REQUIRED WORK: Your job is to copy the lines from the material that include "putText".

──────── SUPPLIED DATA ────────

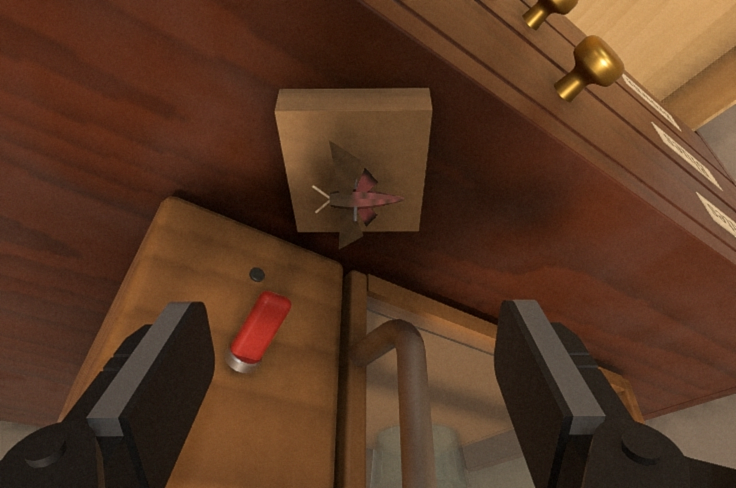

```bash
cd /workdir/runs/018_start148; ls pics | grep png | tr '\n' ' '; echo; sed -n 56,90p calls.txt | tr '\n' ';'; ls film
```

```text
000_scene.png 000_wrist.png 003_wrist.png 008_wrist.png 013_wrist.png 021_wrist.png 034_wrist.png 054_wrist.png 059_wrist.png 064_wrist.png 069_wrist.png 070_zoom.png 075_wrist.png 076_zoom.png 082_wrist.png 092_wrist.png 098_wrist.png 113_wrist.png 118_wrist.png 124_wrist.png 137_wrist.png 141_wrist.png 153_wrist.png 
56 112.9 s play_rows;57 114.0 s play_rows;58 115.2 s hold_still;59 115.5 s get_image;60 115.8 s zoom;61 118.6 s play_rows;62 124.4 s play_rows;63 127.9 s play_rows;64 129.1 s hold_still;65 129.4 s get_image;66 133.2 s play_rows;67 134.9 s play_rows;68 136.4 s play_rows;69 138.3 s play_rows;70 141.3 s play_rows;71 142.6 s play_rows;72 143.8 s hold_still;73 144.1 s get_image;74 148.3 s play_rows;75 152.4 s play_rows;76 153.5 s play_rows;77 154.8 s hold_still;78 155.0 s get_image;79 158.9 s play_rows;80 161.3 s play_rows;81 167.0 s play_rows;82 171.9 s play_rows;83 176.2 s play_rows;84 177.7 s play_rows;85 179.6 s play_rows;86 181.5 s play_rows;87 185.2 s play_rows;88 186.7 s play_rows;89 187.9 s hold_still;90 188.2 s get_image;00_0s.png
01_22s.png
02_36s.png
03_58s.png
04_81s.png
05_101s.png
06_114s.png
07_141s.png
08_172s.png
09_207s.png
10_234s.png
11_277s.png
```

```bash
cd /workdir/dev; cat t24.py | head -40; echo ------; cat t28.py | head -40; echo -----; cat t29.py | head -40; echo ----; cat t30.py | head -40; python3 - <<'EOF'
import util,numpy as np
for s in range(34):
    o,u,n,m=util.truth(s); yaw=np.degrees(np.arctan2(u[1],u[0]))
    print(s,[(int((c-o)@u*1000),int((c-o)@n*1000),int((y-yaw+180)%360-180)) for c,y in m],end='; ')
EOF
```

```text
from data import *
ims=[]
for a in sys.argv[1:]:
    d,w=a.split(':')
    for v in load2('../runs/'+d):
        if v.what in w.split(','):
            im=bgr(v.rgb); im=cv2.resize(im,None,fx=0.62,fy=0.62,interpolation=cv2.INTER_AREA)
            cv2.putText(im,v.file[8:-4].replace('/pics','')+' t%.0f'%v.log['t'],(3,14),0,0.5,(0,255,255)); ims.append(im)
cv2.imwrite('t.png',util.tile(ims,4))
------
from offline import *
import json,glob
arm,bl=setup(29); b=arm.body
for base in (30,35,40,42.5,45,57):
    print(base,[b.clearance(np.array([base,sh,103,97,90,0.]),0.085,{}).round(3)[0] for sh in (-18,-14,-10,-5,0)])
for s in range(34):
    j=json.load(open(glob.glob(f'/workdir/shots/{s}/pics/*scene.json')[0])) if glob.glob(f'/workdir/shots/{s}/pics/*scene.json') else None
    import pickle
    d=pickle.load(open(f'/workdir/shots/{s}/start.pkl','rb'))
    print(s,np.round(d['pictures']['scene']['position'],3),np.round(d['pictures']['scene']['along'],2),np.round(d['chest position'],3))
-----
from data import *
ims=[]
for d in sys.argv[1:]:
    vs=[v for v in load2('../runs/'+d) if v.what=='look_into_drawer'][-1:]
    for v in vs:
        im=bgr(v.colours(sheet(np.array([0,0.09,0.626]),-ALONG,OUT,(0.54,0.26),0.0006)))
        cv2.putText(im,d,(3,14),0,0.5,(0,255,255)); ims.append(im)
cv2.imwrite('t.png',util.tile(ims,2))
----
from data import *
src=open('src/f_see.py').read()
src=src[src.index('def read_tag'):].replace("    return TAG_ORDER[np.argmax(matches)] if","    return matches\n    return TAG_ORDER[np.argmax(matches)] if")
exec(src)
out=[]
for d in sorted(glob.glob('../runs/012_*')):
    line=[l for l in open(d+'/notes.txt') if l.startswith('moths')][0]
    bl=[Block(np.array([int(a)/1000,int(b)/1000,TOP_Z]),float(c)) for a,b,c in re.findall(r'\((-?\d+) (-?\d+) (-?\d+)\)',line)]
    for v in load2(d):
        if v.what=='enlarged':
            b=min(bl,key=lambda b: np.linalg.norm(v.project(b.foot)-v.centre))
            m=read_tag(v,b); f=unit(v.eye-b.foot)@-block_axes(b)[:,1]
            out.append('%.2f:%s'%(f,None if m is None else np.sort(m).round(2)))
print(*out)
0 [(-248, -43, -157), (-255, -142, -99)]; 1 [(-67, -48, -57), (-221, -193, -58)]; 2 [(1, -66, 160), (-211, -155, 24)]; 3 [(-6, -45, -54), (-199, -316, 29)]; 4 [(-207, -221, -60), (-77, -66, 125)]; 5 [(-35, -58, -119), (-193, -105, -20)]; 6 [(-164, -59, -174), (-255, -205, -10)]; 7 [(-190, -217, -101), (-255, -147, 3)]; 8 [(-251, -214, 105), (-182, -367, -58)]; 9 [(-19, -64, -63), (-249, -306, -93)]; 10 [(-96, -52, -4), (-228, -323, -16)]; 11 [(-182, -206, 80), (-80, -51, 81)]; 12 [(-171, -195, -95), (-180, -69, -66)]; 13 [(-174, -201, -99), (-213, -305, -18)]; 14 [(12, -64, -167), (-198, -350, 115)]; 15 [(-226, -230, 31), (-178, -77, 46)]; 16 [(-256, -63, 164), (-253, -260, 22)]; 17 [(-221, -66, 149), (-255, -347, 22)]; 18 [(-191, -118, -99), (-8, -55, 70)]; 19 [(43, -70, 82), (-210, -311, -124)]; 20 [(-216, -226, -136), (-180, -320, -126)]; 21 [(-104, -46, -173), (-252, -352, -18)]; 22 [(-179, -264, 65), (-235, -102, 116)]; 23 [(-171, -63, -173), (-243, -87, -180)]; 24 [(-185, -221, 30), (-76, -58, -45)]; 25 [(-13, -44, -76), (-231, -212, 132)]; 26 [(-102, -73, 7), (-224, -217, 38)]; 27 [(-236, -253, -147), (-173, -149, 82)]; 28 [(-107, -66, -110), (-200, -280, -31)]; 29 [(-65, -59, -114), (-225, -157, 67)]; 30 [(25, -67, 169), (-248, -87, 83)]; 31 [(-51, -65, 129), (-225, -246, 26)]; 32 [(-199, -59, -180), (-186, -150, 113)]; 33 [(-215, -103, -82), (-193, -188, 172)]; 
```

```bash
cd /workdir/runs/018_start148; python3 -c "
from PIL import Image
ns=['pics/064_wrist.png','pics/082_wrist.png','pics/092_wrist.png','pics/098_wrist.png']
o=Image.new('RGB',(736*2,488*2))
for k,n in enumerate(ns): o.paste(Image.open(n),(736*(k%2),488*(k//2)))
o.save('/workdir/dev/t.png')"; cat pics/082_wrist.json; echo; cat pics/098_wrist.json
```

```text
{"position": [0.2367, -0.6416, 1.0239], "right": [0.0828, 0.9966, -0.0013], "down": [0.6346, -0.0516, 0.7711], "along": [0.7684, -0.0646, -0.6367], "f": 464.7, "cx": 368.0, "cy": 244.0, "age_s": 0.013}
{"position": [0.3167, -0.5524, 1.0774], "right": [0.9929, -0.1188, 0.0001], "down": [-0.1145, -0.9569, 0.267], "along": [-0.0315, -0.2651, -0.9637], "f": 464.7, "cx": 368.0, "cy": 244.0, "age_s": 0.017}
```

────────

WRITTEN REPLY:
            cv2.putText(im,v.file[8:-4].replace('/pics','')+' t%.0f'%v.log['t'],(3,14),0,0.5,(0,255,255)); ims.append(im)
        cv2.putText(im,d,(3,14),0,0.5,(0,255,255)); ims.append(im)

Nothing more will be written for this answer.